El taller olía a metal quemado, aceite y la electricidad estática que siempre rodeaba a Eustass Kid. Tú, (Y/N), estabas sentada en un banco, observándolo trabajar. No era raro que te unieras a él aquí; su presencia te calmaba, a pesar de su temperamento explosivo.
Hoy, sin embargo, estabas de mal humor. Habías pasado la mañana escuchando los susurros de la tripulación sobre cierta pirata del West Blue que se había acercado demasiado a Kid durante la última escala en el puerto. Los celos te picaban como pequeños voltios de energía.
Kid estaba soldando algo, concentrado, y el brillo de la máscara ocultaba sus ojos.
—¿Algún problema, (Y/N)? —preguntó, sin levantar la vista.
—No. Ninguno. Solo... —Soltaste un suspiro cargado de frustración—. Me pregunto si ya le has devuelto la bufanda que te prestó la capitana del Fénix la semana pasada.
La soldadora se detuvo.
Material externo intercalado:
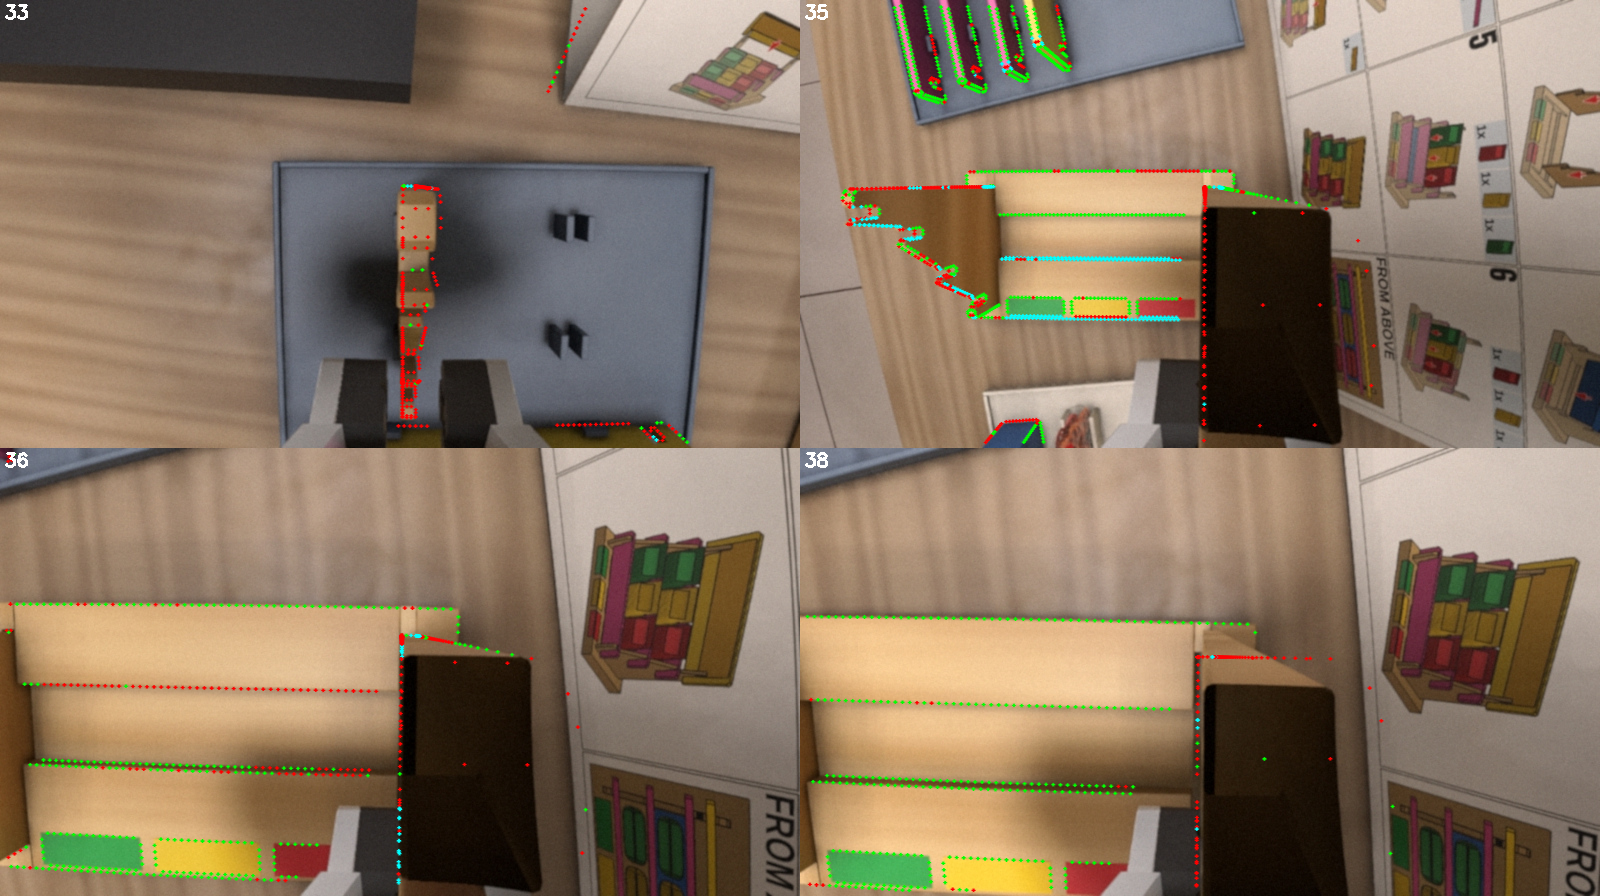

Hubo un silencio denso, y luego Kid quitó la máscara, revelando sus ojos afilados. La burla era evidente en su mirada.
—Así que eso es. Celos.
—No estoy celosa. Solo me preocupa la diplomacia con otras tripulaciones —mentiste, cruzándote de brazos.
Kid se acercó a ti lentamente, sus botas metálicas resonando en el suelo. Se apoyó en el banco a tu lado, la proximidad del poderoso Magnetismo te erizando el pelo del brazo.
—Tonterías. Lo que te preocupa es que alguien más se acerque a mi botín.
Kid te agarró del mentón con su mano buena, su tacto sorprendentemente firme pero no brusco. Él sabía exactamente qué hacer para que te rindieras, pero también sabía cómo empujarte al límite.
—No tienes de qué preocuparte —dijo, su voz ronca por el humo del trabajo—. Esas moscas solo quieren verme. Yo solo te quiero a ti.
Pero el roce de su pulgar, y la mención de "querer", no fue suficiente para disipar la rabia.
—¡Pues no lo parece! Te la pasaste en el bar con ella, ¡y ni siquiera la empujaste cuando intentó... —No pudiste terminar la frase.
Kid sonrió, una sonrisa de depredador que solo se acentuaba por el metal en sus manos.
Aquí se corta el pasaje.